01 June 2017
There was pandemonium earlier today at the main gate as persons nearby sighted Common Sense storming out of the campus of Nigeria’s premier university. It was seen carrying a large backpack and two Ghana-must-go bags, suggesting that it was not returning anytime soon. All efforts by traders and passers-by to make it change its mind proved abortive.
According to Mr Akanni, an eye witness who sells books opposite the university, Common Sense was whining bitterly during its shocking exit.
“All of us at Agbowo were surprised to see Common Sense leaving University of Ibadan. We were worried because we do not know for how long the university can survive without it, and our businesses depend mostly on the student population. When we saw it, Common Sense was shouting, ‘I cannot take it anymore! I cannot take it anymore!’ like a madman,” he said gloomily.
Another eyewitness, Iya Tomiwa, equally a trader at Agbowo, expressed surprise that the security men who manned the school gate made no attempt to stop the occurrence.
“When we gathered to plead with Common Sense to remain for a little longer while we looked into its grievances, we were surprised to see the Abefele chatting as if nothing was amiss. One of them even came to clear the way for it to board a bus. It was as if they had been instructed to allow it go without check. We just do not understand,” she said.
In a phone conversation with Professor Idowu Olayinka, the Vice Chancellor of the university, he explained to The T.A. Report that Common Sense has proved too expensive and his administration no longer has money to maintain it.

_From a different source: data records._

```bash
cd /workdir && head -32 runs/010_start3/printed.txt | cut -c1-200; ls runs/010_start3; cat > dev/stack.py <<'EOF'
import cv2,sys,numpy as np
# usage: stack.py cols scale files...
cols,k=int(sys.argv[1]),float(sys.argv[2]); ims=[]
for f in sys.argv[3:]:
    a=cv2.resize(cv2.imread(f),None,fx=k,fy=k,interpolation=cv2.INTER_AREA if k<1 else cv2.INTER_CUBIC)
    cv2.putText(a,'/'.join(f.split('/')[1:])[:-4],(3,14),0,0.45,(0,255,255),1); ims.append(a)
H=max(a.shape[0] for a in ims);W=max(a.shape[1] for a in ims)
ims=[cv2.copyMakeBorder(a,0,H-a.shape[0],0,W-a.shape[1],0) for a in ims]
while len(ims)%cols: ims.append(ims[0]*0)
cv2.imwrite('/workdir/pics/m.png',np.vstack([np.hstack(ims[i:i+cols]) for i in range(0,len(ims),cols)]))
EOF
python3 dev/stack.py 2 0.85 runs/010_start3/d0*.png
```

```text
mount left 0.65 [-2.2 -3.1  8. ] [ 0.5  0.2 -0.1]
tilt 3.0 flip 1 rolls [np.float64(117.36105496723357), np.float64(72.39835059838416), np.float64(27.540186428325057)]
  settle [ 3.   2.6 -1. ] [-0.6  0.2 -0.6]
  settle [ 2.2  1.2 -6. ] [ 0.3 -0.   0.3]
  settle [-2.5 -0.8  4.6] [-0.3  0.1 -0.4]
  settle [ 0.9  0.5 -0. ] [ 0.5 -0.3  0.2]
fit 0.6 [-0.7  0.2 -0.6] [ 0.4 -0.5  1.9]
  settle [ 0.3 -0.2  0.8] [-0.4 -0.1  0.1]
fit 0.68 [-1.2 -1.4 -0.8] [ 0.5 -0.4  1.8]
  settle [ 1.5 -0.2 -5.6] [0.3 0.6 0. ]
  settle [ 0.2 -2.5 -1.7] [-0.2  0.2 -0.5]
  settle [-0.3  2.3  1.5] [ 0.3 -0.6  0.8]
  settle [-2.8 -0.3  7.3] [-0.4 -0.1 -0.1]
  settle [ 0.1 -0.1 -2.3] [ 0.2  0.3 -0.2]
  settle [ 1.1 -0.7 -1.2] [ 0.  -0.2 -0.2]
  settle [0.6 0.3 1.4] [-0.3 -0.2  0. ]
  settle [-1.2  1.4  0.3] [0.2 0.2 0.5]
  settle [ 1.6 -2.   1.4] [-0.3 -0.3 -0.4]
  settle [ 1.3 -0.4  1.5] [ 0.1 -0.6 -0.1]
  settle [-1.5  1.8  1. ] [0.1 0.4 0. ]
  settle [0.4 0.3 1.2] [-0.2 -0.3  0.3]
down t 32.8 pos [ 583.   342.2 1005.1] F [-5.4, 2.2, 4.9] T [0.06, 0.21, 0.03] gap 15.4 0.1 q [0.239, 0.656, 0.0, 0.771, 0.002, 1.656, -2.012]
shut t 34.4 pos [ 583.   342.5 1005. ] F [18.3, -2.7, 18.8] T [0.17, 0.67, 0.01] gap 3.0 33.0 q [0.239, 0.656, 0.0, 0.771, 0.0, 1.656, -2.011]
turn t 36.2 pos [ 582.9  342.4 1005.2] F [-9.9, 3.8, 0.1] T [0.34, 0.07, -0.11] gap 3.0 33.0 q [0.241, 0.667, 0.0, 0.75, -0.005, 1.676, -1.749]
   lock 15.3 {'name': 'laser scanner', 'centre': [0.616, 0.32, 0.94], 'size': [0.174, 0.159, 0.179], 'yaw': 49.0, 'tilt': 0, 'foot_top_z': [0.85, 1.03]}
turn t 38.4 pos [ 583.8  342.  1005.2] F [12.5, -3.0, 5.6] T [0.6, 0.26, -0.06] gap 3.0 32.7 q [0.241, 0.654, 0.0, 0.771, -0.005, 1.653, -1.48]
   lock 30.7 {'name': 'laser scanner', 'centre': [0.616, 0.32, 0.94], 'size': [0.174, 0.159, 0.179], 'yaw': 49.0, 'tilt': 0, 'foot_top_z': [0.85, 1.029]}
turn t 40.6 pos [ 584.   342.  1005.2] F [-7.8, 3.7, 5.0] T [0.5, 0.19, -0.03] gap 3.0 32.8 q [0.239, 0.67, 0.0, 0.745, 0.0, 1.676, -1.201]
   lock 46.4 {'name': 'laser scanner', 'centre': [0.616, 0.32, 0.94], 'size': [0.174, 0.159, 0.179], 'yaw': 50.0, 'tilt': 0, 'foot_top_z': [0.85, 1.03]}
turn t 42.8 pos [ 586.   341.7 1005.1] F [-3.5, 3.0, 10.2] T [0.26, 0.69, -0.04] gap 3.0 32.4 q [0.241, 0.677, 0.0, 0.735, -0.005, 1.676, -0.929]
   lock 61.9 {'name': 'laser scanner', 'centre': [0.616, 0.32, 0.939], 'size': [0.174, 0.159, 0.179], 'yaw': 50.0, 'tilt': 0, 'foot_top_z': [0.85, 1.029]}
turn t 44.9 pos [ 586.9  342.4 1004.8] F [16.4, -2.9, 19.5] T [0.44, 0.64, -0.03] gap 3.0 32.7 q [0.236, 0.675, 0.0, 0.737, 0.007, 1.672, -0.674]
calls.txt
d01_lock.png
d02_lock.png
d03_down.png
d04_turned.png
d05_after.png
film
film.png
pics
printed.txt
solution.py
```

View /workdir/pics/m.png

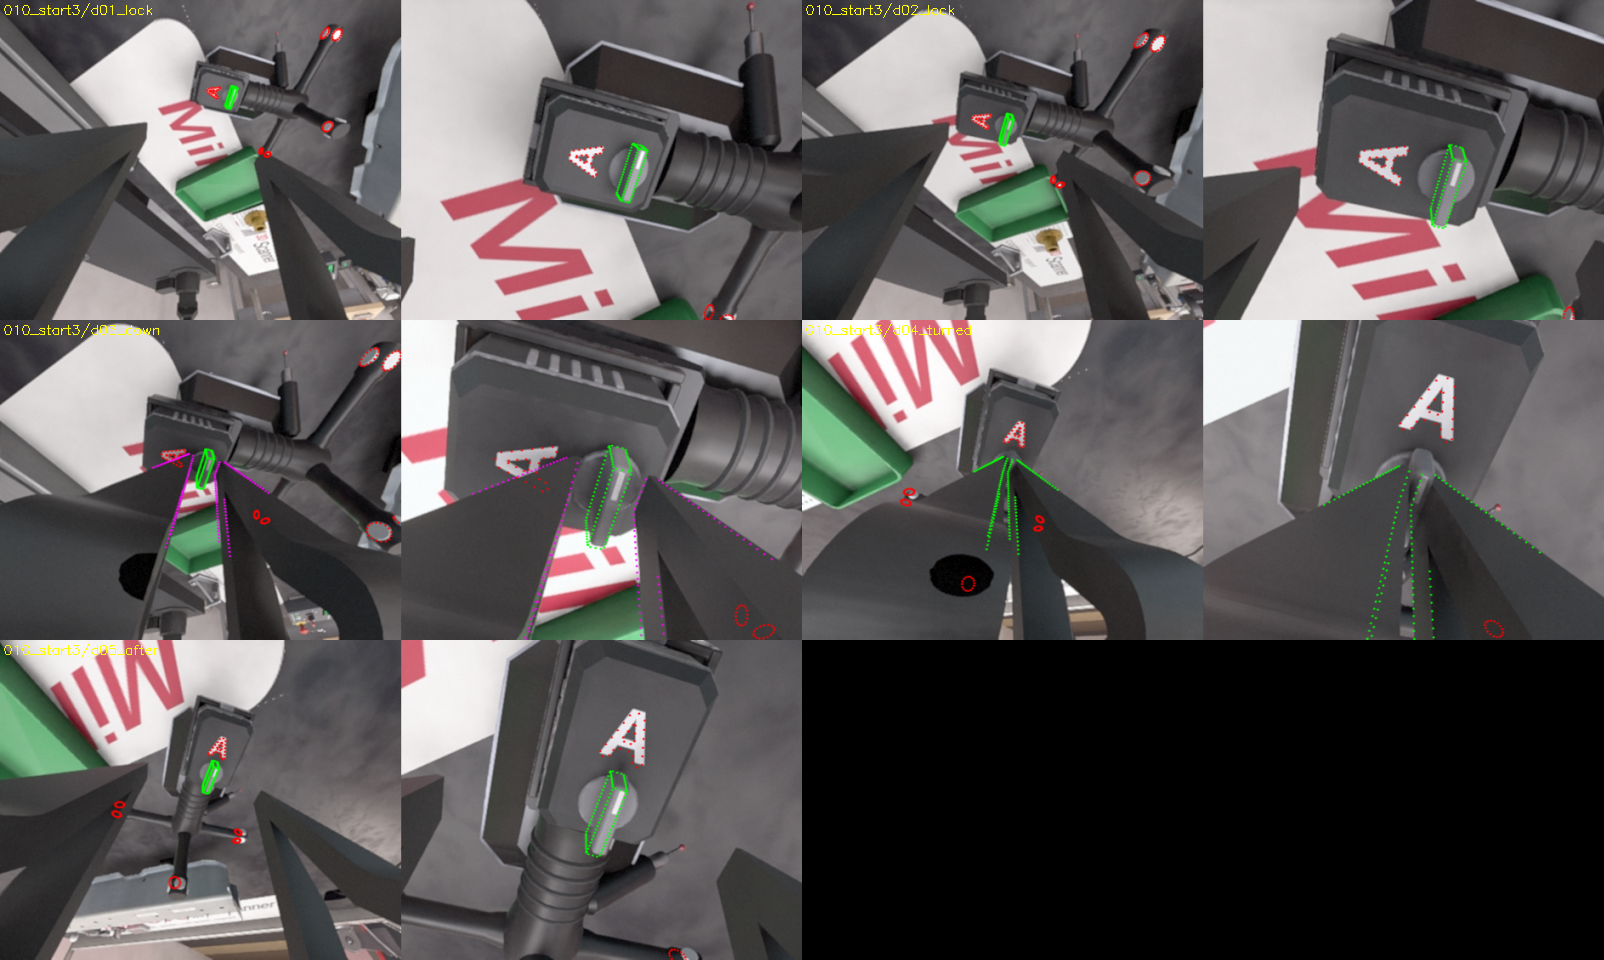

“Good riddance if you ask me. Common Sense is too costly for us to maintain anyway. It has been pestering us to give students their ID cards, to respect all stakeholders, to provide constant electricity and so on. Let it just go to Agbowo Local Government where there is constant power supply,” he said.
“I’m just glad it did not wait for the Senate to look into its case. It is on the agenda for our next emergency sitting. It has just shown that it is indeed wise,” he added with a touch of sarcasm.
It will be recalled that the University recently instructed all undergraduate students to vacate the premises within hours for peacefully demonstrating against the non-provision of I.D. cards. It has also suspended all Students’ Union activities for the same reason.
Caveat: This piece is a fictional satire aimed purely at humour. The words above are nothing but products of a drunk writer’s imagination. We hereby refuse to accept responsibility for the results of any person’s credulity or mischief. Please, do not take us serious. Yet again, maybe you should do just that.